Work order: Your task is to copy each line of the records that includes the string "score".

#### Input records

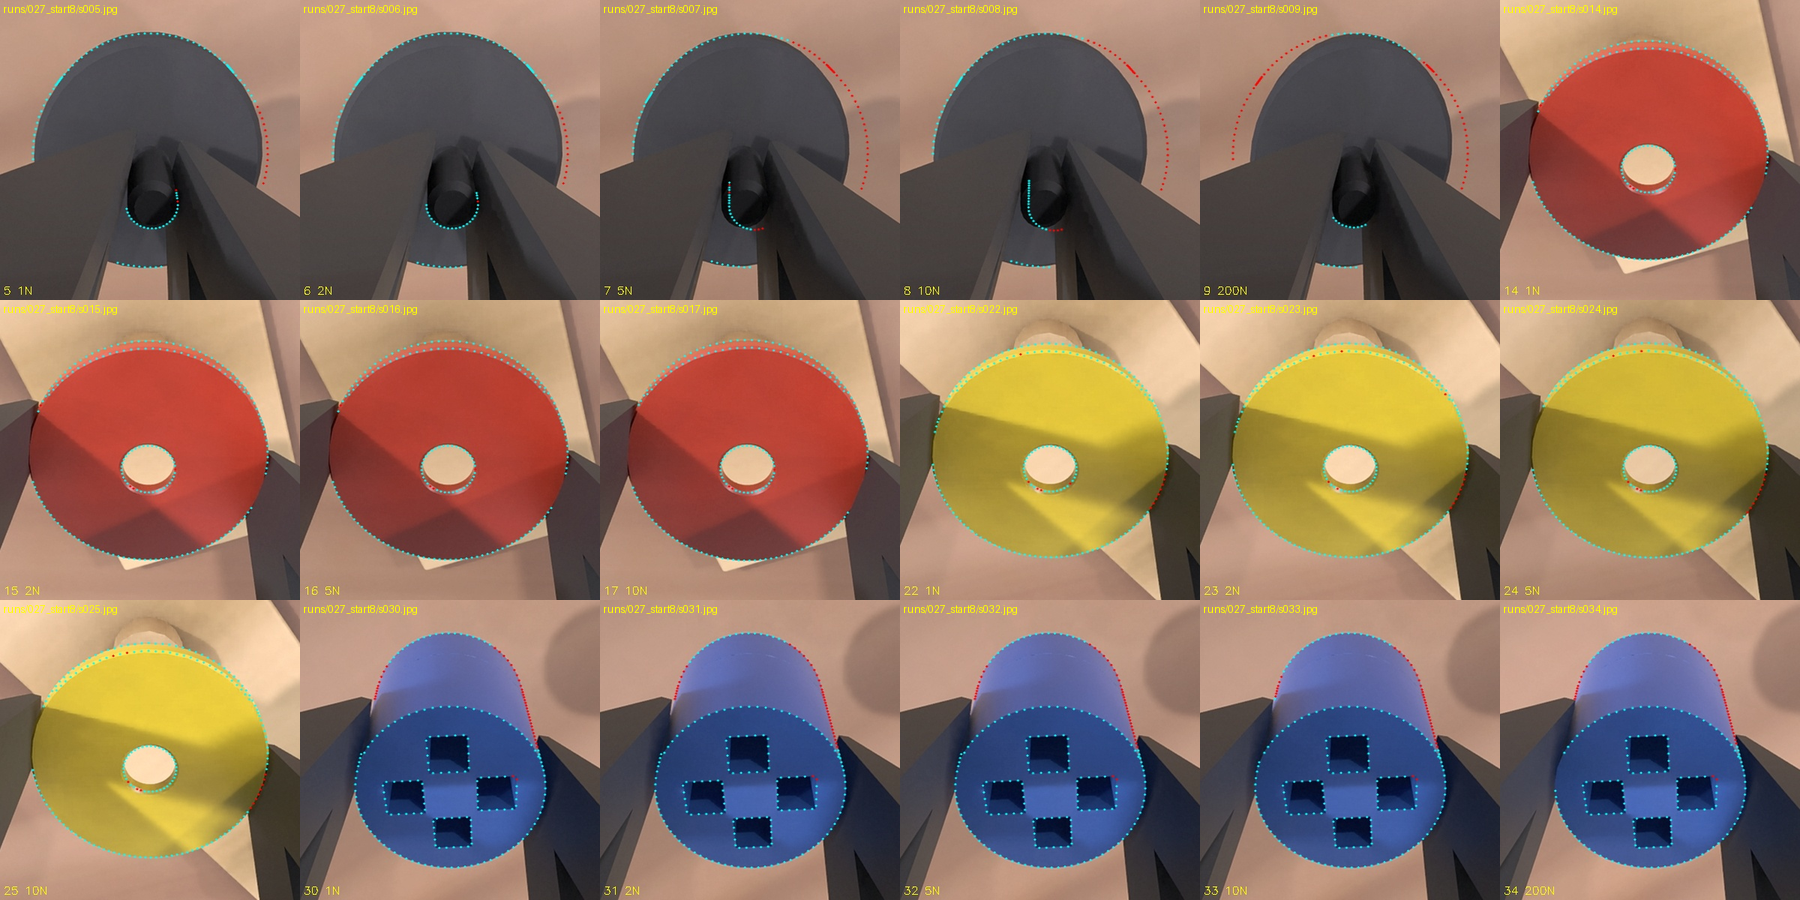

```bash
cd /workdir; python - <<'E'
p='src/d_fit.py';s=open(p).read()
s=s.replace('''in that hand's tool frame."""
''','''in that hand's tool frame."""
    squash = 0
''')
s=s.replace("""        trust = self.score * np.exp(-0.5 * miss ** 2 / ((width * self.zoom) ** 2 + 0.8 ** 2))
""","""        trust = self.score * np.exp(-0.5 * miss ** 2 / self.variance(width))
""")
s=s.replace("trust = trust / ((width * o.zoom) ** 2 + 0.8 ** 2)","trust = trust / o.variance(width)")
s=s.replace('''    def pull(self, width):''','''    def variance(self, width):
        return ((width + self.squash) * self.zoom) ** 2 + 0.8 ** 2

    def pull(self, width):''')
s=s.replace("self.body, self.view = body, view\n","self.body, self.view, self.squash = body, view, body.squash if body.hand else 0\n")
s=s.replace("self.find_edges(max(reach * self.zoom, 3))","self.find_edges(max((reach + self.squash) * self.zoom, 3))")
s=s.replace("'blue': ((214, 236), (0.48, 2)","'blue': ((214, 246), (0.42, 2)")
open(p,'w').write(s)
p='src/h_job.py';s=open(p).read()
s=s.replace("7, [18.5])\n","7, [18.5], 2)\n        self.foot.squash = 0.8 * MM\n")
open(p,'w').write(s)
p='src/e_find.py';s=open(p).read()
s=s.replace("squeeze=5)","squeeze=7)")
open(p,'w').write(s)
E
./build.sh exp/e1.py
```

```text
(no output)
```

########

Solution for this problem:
s=s.replace("""        trust = self.score * np.exp(-0.5 * miss ** 2 / ((width * self.zoom) ** 2 + 0.8 ** 2))
""","""        trust = self.score * np.exp(-0.5 * miss ** 2 / self.variance(width))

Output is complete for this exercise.